Been going on for about a week now. Spoke to first round comcast support and she said she wasn't allowed to comment on Comcast's policy toward file sharing. This is pretty clearly purposeful slowdown of ALL network traffic at the modem itself when sharing is activated. Or am I just missing something here? Workaround...through a proxy? Recourse with the company? Anyone else seeing this?
You have too many connections active and/or you are saturating the upstream. Lower the number of connections and set a limit on your max upstream. 20% of your upstream line speed normally does the trick but ymmv.

Fixed margin blowout. ~sorto'

Phugg

join:2004-09-30
Riverbank, CA

reply to smileyeh
Ya think ? just maybe having all your files open for grabbing and recieving ...



EG
The wings of love
Premium
join:2006-11-18
Union, NJ
kudos:9

reply to smileyeh
Yeah, you are missing something.

First, you are not tracing to your cable modem.
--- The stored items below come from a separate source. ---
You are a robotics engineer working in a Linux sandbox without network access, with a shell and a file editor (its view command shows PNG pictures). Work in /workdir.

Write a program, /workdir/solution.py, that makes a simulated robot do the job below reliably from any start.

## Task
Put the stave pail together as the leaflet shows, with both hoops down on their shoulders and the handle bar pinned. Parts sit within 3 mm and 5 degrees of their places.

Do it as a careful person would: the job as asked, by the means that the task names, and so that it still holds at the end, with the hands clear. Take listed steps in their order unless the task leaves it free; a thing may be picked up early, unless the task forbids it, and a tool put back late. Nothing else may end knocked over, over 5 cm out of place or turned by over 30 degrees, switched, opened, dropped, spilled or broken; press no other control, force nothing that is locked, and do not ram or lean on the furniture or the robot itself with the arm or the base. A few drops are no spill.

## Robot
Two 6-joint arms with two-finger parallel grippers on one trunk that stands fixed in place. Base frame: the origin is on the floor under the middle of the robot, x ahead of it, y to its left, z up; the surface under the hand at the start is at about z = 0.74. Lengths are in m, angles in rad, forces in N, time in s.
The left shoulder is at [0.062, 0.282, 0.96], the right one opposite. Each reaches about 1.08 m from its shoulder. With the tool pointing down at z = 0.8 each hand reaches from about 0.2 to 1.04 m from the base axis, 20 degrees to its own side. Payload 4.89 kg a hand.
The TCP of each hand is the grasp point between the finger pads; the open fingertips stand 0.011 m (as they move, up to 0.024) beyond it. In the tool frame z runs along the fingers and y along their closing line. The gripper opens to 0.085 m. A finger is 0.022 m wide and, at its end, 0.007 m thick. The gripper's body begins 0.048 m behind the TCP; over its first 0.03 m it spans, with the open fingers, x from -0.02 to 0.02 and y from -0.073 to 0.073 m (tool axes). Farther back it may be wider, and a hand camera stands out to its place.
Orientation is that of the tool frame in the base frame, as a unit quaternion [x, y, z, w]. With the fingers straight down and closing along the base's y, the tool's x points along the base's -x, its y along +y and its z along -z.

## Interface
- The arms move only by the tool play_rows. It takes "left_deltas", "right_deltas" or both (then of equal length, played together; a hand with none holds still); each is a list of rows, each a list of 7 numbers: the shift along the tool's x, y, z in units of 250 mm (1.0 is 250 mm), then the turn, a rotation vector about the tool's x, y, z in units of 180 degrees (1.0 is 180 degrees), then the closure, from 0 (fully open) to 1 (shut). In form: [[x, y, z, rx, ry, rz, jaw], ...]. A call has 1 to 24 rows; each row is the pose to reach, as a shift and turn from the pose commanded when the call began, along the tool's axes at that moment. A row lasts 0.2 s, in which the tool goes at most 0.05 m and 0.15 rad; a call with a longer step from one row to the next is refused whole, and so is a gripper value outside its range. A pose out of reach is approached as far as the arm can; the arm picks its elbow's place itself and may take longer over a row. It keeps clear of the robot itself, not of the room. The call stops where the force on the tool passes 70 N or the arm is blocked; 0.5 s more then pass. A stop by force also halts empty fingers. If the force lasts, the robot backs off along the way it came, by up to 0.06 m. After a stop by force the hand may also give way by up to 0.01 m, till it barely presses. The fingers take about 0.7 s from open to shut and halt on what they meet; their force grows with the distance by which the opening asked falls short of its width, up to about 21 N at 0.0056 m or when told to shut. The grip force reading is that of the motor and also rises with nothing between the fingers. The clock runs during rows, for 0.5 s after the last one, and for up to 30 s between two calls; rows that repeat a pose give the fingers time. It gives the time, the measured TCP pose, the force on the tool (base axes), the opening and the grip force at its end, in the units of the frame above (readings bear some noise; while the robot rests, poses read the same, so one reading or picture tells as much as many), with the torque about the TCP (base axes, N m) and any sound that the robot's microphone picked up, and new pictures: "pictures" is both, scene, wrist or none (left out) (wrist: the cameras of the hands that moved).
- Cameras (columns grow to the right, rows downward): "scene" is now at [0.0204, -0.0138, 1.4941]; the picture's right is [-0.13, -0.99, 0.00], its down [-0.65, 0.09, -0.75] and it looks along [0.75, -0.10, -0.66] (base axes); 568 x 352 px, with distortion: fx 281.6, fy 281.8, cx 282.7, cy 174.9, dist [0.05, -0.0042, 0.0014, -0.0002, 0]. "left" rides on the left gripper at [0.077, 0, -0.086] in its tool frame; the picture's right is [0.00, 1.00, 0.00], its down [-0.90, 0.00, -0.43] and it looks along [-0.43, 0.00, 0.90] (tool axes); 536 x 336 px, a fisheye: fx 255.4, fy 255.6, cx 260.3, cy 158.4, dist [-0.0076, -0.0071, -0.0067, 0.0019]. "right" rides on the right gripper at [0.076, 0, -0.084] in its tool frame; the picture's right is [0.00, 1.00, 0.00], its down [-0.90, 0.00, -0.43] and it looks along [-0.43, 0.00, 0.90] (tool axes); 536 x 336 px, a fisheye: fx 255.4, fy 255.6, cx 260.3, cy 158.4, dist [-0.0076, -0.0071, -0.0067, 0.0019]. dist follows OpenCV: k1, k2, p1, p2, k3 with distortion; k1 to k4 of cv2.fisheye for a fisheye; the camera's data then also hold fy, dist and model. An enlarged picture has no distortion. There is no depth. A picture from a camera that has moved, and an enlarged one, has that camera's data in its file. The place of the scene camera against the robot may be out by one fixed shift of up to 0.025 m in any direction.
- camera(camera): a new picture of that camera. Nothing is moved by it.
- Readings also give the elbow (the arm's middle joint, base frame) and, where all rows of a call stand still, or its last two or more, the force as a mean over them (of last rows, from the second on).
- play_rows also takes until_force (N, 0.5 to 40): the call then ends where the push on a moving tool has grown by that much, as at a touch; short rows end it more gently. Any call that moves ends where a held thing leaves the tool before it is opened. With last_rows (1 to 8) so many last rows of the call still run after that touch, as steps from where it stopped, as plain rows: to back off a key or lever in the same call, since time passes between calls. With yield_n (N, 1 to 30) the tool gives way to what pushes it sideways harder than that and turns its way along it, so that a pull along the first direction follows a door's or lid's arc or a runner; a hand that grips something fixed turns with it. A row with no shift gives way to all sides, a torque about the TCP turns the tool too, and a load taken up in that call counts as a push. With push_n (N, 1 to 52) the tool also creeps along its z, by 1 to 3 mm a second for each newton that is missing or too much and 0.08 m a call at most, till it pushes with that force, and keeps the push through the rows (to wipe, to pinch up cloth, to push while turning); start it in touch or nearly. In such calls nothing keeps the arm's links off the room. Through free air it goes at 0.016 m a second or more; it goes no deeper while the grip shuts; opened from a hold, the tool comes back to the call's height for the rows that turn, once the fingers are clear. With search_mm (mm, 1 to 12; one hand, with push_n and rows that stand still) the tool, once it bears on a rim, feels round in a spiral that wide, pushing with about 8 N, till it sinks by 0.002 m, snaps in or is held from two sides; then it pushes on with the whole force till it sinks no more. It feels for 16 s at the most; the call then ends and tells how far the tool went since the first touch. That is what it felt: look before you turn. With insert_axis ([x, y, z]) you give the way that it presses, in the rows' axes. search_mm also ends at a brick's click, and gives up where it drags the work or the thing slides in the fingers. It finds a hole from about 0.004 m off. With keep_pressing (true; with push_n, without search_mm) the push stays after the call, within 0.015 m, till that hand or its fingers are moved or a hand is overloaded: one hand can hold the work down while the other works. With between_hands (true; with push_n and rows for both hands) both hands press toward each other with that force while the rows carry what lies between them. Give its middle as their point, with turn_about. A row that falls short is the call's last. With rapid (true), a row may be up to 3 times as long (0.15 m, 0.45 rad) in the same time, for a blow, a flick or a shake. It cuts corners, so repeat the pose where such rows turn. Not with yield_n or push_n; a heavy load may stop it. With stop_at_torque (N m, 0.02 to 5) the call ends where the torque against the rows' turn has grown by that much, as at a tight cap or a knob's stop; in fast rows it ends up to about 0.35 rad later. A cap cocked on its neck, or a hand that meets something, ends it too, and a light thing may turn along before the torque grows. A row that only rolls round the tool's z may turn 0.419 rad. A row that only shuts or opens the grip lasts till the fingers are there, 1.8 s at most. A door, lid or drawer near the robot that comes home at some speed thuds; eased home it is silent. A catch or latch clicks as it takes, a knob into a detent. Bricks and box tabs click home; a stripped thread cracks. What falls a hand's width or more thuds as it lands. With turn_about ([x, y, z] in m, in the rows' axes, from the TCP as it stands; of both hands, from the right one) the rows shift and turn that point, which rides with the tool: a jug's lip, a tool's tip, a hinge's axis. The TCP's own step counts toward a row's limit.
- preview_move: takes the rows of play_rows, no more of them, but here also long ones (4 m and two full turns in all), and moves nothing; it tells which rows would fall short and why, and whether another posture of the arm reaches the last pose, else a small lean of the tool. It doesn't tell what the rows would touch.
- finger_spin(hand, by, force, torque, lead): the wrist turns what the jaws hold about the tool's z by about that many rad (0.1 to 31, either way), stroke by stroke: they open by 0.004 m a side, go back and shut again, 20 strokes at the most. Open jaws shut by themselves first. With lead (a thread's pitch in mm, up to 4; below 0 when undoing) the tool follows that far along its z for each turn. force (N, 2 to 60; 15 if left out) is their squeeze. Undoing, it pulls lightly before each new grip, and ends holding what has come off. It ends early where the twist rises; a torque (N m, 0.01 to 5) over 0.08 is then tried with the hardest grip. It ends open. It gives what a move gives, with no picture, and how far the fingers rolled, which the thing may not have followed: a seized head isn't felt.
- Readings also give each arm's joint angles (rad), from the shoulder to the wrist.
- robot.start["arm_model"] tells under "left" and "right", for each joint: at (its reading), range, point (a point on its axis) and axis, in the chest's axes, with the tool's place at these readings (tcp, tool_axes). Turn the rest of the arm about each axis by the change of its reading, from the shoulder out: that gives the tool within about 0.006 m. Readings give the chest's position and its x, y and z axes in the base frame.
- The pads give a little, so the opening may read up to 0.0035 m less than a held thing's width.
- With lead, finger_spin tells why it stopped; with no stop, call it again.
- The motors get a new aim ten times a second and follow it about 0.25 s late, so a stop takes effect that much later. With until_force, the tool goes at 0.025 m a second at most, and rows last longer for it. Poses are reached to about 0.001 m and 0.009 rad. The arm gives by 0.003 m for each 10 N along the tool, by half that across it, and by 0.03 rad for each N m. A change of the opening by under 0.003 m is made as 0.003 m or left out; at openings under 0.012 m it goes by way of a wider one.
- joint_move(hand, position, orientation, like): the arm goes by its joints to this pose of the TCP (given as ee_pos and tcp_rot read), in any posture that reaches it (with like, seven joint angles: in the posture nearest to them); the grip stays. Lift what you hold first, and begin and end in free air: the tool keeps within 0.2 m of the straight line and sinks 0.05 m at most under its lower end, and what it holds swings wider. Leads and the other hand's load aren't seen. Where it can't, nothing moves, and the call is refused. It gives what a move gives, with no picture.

It looks like you may be tracing to you WAN default gateway...

Second, what did you expect ? Of course your response time is going to rise if you are saturating your upstream.

The only way to confirm that Comcast is throttling your connection is to do a packet dump and check for RST packets.



EG
The wings of love
Premium
join:2006-11-18
Union, NJ
kudos:9

2 edits

Didn't mean to be an echo but I saw no responses here before I composed my reply.

[Edit]

WOW !! That disappeared faster than my paycheck...

[/Edit]


punka6

join:2008-01-13
Nashville, TN

reply to smileyeh
Try capping your upload to 80% of your true upload (not the PowerBoost upload, 80% of your 384kbps upload). It's not Comcast's BT filter, its their upload buffer that's screwing you.

Many cable companies do this. If you limit your U/L to less than your true upload then the buffer won't fill up, and as a result packets get through quicker.